How many times did we hear those words growing up?
My sisters and I competed with each other for everything!
I remember frequently racing to the car to get the front seat and to the dinner table to get the seat by mom!
Obviously we picked up early that being first is best and last is worst. This was only reinforced as we got older and the results had emotional results. Getting picked last for a team at school didn’t just mean you didn’t get the benefits of being first, but it was a slam to the ego and made me feel like crap for a while.
Many times I doubt my abilities and worry that I’ll finish last when I enter a race. Sometimes it even keeps me from entering at all. But Tuesday during Girls on Track, I learned an important lesson from a girl.
We were walking our cool down laps and chatting. She told me that last year she ran a 5k and finished last. My mind raced as I thought of the appropriate way to console her without crushing her spirit. I said something along the lines of “At least you were out there running, a lot of people don’t even try!” She responded with “It was fun being last because everyone was cheering when I finished!!”
What?? Had I heard correctly? It was FUN being last? Did this girl have a fever? Was she sick? I didn’t get it!

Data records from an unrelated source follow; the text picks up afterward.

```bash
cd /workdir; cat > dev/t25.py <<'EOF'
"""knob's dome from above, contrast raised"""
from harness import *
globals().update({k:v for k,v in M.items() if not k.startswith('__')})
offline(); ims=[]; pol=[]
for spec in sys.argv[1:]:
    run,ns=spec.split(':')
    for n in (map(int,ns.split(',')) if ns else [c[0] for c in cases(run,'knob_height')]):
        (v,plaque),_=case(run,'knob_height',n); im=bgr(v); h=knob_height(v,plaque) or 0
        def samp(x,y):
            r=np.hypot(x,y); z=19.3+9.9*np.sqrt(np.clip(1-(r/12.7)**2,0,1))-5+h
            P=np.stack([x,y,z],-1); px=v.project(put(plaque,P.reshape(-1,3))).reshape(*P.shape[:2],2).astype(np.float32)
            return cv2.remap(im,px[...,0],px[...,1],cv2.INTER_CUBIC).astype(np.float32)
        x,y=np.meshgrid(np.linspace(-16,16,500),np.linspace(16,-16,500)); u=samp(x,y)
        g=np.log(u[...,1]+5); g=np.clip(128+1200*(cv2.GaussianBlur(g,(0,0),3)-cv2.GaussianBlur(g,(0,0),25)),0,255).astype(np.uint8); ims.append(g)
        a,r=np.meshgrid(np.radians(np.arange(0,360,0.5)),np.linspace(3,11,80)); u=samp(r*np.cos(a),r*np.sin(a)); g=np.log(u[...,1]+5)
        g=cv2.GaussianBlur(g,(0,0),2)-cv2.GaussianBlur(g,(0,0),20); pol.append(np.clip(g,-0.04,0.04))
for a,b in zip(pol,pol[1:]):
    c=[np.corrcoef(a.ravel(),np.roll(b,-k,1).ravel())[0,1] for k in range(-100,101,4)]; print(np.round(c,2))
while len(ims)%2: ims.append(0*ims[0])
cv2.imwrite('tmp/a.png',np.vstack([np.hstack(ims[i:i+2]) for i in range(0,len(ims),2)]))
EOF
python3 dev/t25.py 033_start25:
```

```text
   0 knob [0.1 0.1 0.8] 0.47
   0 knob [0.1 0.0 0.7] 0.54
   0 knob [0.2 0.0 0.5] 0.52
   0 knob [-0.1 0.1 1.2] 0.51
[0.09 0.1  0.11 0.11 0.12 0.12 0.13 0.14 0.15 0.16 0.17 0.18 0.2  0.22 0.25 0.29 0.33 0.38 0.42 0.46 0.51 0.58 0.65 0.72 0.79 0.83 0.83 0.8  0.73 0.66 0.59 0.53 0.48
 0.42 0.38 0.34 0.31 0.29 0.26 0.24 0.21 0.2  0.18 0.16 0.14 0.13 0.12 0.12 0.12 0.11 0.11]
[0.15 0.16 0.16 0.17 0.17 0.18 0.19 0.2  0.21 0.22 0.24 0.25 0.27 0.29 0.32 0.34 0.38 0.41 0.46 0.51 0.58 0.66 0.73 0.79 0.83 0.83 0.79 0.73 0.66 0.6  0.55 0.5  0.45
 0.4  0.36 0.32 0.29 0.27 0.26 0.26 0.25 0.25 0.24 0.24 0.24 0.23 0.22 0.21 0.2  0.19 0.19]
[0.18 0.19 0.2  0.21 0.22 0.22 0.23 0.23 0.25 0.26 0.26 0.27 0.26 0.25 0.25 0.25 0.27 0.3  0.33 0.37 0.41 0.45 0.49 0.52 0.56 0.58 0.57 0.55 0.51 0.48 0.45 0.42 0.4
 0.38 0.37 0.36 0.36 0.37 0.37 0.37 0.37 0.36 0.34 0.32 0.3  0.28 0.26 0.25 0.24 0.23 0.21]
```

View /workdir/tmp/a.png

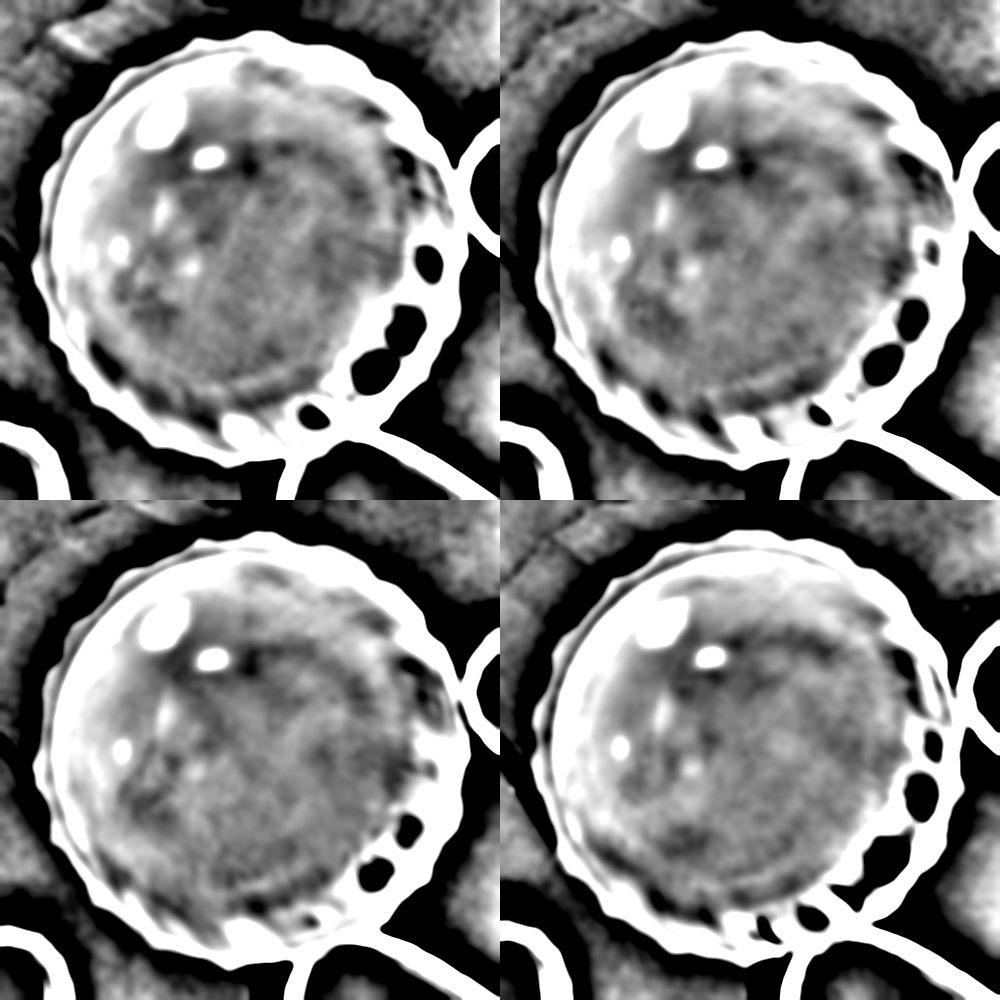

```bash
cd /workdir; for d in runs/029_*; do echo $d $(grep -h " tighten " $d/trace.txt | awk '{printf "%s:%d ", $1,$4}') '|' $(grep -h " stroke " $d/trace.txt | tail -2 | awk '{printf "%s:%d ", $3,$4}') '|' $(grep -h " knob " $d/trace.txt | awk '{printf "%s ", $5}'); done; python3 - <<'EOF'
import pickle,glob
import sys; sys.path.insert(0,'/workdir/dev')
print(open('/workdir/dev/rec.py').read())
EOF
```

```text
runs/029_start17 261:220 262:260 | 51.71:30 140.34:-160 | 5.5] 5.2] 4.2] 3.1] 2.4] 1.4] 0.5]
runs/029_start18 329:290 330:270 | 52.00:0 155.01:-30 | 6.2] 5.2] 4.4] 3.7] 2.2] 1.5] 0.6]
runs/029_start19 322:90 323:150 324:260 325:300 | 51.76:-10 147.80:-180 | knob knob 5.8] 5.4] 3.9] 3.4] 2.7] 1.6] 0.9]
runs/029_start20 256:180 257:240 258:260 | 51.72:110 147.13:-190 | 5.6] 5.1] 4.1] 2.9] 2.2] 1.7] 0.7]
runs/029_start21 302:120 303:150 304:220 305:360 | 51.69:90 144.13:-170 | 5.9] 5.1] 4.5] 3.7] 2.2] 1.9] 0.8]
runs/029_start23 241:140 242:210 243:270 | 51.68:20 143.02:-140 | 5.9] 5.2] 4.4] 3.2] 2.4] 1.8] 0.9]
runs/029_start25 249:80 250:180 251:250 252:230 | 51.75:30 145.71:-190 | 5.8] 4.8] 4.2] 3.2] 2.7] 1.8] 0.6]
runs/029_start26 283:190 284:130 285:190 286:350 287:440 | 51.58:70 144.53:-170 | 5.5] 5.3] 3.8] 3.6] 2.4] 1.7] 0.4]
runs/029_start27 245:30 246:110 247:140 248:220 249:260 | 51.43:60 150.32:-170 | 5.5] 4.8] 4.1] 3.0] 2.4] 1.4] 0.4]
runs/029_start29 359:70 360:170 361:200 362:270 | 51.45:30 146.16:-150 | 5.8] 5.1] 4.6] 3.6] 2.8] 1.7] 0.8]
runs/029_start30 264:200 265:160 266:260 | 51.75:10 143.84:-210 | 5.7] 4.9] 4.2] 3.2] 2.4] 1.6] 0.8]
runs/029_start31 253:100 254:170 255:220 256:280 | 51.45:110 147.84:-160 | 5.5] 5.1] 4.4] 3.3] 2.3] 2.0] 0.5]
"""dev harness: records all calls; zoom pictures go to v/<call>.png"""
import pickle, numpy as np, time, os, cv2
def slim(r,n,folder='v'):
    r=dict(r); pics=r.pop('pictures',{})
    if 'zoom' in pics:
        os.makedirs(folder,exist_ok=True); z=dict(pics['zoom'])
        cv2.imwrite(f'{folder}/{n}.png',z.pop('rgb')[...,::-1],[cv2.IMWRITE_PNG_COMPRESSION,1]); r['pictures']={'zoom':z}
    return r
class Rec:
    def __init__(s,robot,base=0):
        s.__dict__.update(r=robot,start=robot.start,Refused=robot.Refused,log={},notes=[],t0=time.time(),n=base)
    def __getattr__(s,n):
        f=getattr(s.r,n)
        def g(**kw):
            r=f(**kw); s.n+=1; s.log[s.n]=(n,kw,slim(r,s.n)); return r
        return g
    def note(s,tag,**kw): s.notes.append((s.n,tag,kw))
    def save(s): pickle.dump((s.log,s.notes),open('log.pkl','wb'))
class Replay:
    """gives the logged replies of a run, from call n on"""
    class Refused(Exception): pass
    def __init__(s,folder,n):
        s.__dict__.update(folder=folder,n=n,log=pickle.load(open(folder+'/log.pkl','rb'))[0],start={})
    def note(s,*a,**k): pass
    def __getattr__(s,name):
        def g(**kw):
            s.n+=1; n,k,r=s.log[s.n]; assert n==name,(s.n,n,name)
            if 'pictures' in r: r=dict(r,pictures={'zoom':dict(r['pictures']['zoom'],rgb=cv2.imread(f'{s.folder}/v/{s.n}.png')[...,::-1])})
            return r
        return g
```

But the more I think about it, the more it dawned on me: Being last isn’t something to fear! As the 5/3 Riverbank Run draws near and my training has been spotty at best, I begin to think about dropping out. Why? I know I can finish the 15.5 miles of the course, so that isn’t it. It is because I don’t want to be last. Or even close to last. My pride was going to keep me from giving my best! Even if my best is running a little and walking a lot, there is no shame in that!
And if I am last? Brent will be there to cheer me on. I might be sweaty and tired, but I won’t be a rotten egg!